Y si de triangulo o trinidad victoriosa se habla, hay que incorporar el proyecto alternativo. Este proyecto, que articula el cuestionamiento a la colonialidad del poder y al sistema capitalista como tal, en el último tiempo, por hablar del tiempo reciente, se plasmó en el Plan Nacional de Desarrollo –que más que cumplió con la llamada Agenda de Octubre (nacionalzación del petróleo, Asamblea Constituyente, anulación del neoliberalismo y otras medidas)- y ahora se enrumba hacia la materialización de la Agenda 2025.

Este triángulo –líder histórico, fuerza organizada del pueblo y proyecto alternativo- ha sido la clave de la victoria en las elecciones de 2005, 2009 y 2014, y en los triunfos de dos referéndums (revocatorio y constitucional). Pero también en derrotar los planes desestabilizadores y contrarrevolucionarios de la ofensiva restauradora de 2008-2009. De la preservación de ese triángulo victorioso dependerá el sortear los obstáculos que se están colocando para conquistar un nuevo triunfo en las elecciones de 2019 y con Evo Morales como candidato presidencial.

La derrota de los mitos

Evo Morales es un líder político fuera de serie. La fuerza de su liderazgo, fundada en el protagonismo de los movimientos sociales, se está encargando de romper con varios mitos de la historia de Bolivia.

El primer mito que Evo Morales se ha encargado de desmontar es que la diversidad clasista y nacional-cultural boliviana impide que cualquier candidato obtenga más del 50% mas uno en la primera vuelta. El líder político, después de una exitosa entrada en las elecciones de 2002 –cuando se ubicó en segundo lugar con un 20,9%-, salió victorioso con un 54% en diciembre de 2005 y cuatro años después conquistó el 64% de respaldo, además del 67% que alcanzó en el referéndum revocatorio del 10 de agosto de 2008. En 2014 obtuvo el 62 por ciento de votación.

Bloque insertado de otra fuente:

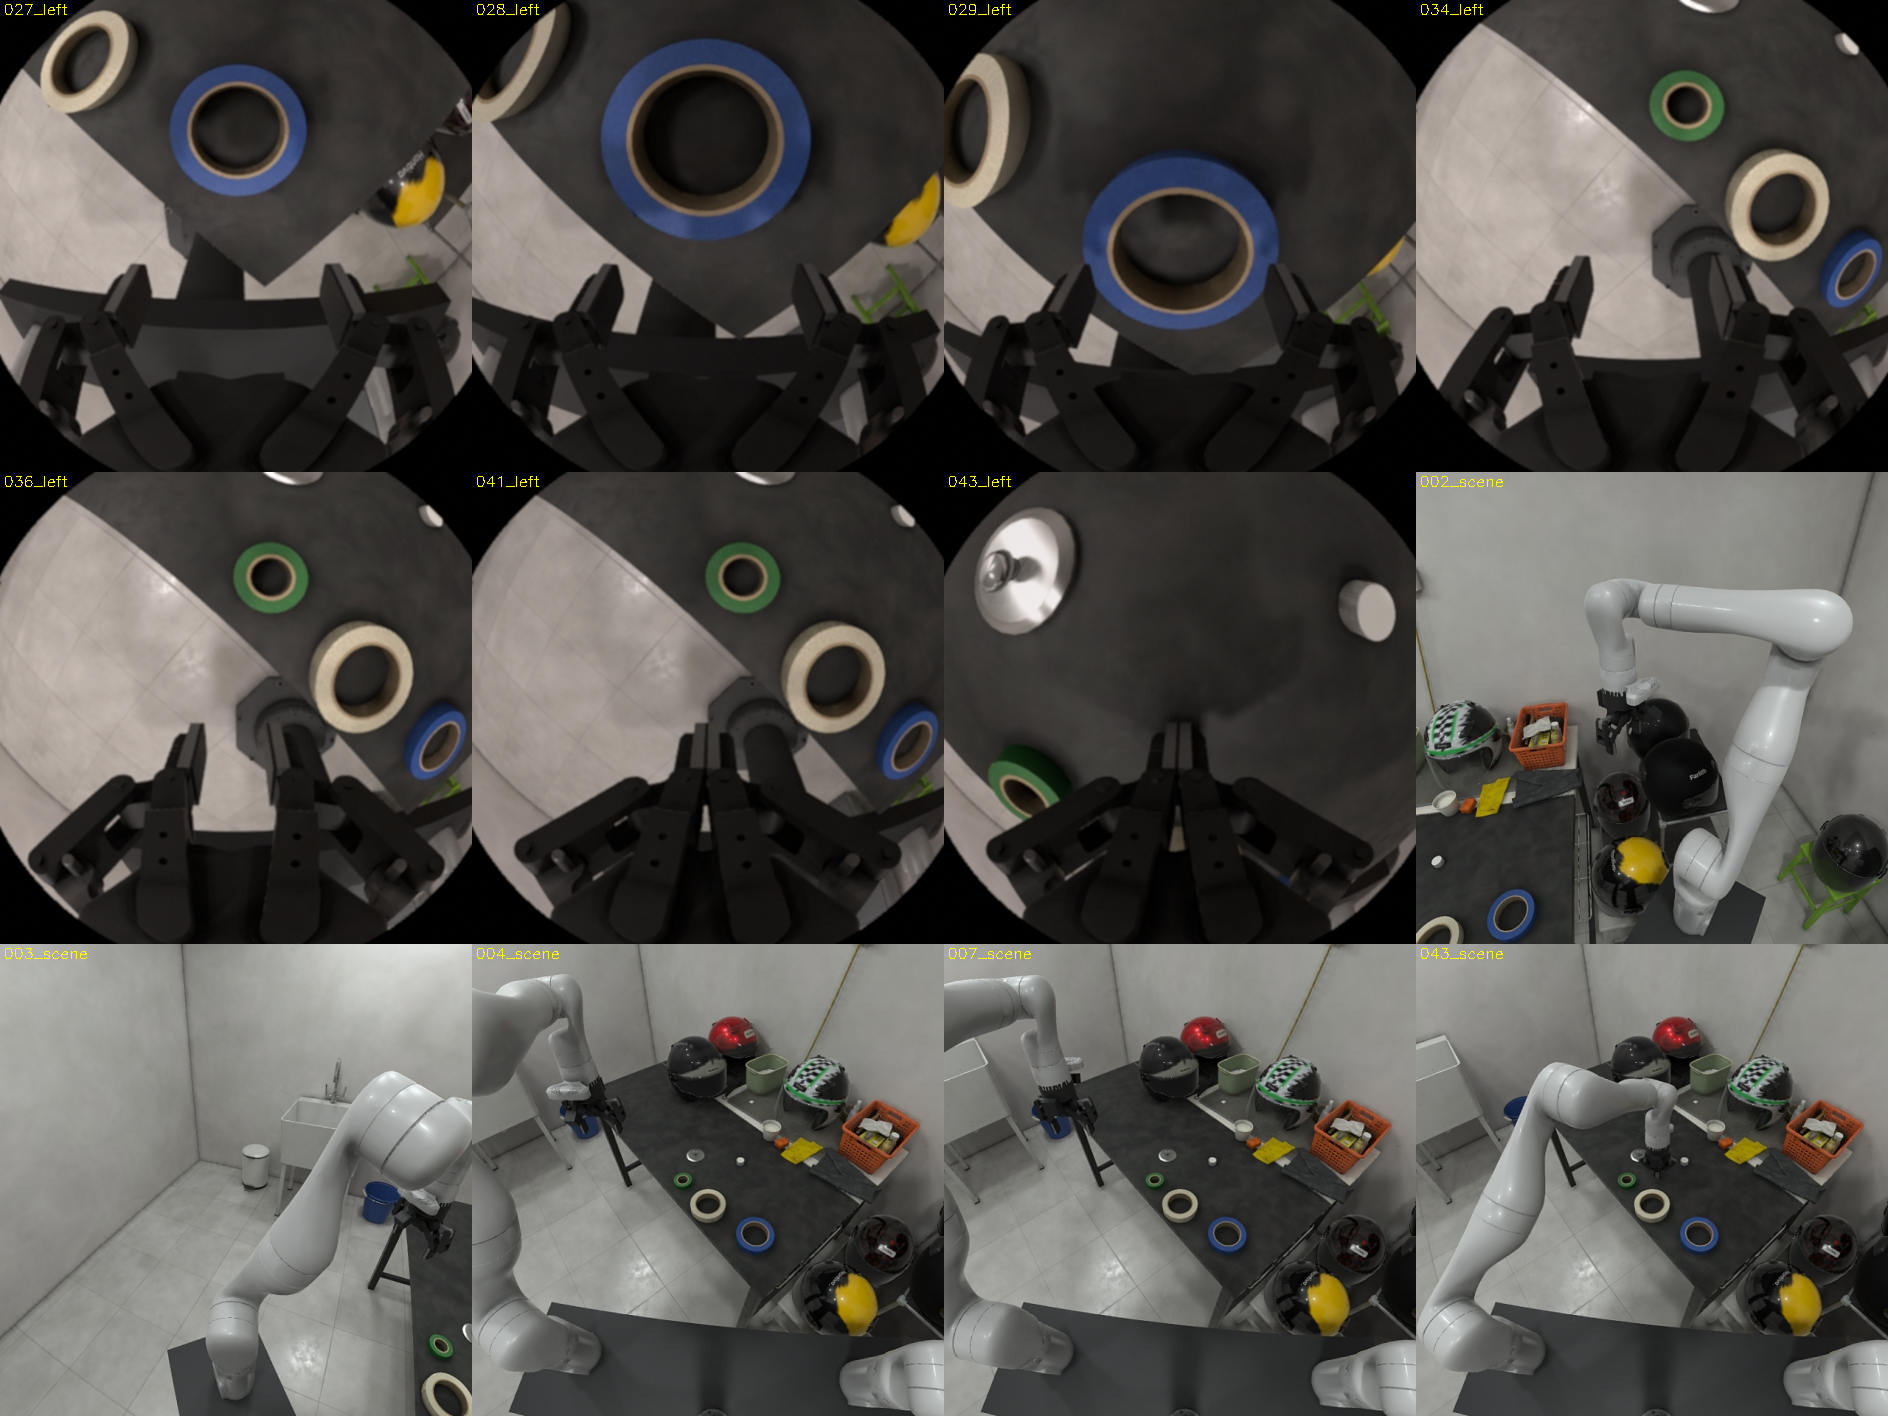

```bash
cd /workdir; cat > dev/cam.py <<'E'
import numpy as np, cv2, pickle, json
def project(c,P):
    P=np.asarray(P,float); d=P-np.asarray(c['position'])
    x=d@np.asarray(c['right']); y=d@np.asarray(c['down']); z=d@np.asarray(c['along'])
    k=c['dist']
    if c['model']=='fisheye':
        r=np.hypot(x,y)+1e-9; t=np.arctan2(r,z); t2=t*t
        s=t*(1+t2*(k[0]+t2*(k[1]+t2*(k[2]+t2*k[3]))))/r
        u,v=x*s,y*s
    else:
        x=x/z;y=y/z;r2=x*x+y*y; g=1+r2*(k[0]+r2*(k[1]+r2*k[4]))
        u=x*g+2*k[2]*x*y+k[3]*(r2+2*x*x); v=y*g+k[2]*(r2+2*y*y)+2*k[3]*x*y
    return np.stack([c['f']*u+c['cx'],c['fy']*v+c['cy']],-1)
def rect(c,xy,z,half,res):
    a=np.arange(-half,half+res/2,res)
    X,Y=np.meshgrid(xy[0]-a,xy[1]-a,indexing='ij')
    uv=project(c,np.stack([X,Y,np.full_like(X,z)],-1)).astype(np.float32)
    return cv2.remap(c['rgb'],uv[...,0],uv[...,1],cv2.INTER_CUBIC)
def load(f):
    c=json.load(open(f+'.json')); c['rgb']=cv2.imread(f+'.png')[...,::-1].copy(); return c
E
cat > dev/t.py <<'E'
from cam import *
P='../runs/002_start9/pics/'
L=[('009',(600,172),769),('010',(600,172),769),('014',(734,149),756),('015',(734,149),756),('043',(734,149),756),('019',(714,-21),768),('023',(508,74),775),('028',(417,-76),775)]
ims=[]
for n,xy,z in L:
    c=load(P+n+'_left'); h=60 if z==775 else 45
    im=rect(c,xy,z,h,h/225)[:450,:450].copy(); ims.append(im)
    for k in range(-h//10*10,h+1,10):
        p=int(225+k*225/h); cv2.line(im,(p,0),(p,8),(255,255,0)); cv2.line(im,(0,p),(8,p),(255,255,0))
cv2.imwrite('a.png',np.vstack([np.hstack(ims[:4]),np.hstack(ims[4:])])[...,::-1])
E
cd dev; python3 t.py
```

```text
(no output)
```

El segundo mito que echa abajo es que el Estado es mal administrador. Morales está demostrando que el Estado en manos de una dirección revolucionaria es un instrumento capaz de administrar eficientemente los bienes comunes para la búsqueda del bien común. No es que no haya problemas específicos, pero en términos generales hay una buena gestión.

El Estado, de esta manera, no queda subsumido a las fuerzas ciegas de la economía de mercado, que en realidad es un mito pues lo que hace es subsumirse a empresas transnacionales en un modelo neoliberal, sino que con la titularidad de un nuevo bloque en el poder (indígena campesino obrero y popular) queda en función de los intereses de la patria y de la inmensa mayoría de la población.

El tercer mito que el jefe del Estado Plurinacional se encargó de echar abajo es que “la gestión desgasta”. De acuerdo a todos los sondeos de opinión que se han hecho, el promedio de aprobación de la gestión en doce años de gobierno supera el 55 por ciento. La gente valora las obras que hace, la intensidad del trabajo que despliega y la honestidad que demuestra. Es verdad que doce años después el peso de la buena gestión se ha relativizado en su incidencia electoral pues la gente ya no ve con tanta novedad como al principio, pero eso no significa que la gestión tenga cero importancia.

El cuarto mito que desmorona es pensar que Bolivia requiere de los consejos del BM y el FMI para tener un buen modelo económico. Todo lo contrario, al distanciarse de esas recomendaciones Morales ha logrado el comportamiento más exitoso de la historia económica boliviana: el PIB casi se ha quintuplicado (de 6 mil a más de 35 mil millones de dólares), las exportaciones estancadas en 1.000 millones de dólares al año durante dos décadas de neoliberalismo se han multiplicado por 10, el ritmo de su crecimiento ha ubicado a Bolivia en la primera economía de la región en los últimos cuatro años y anticipa ratificarse este año. Con estos resultados, producto de la política de nacionalizaciones y la aplicación de un modelo que genera excedentes y los redistribuye con distintos mecanismos a la población (provocando un énfasis en la demanda interna), la mayor parte de la población se inclina por mantener la estabilidad política, económica y social.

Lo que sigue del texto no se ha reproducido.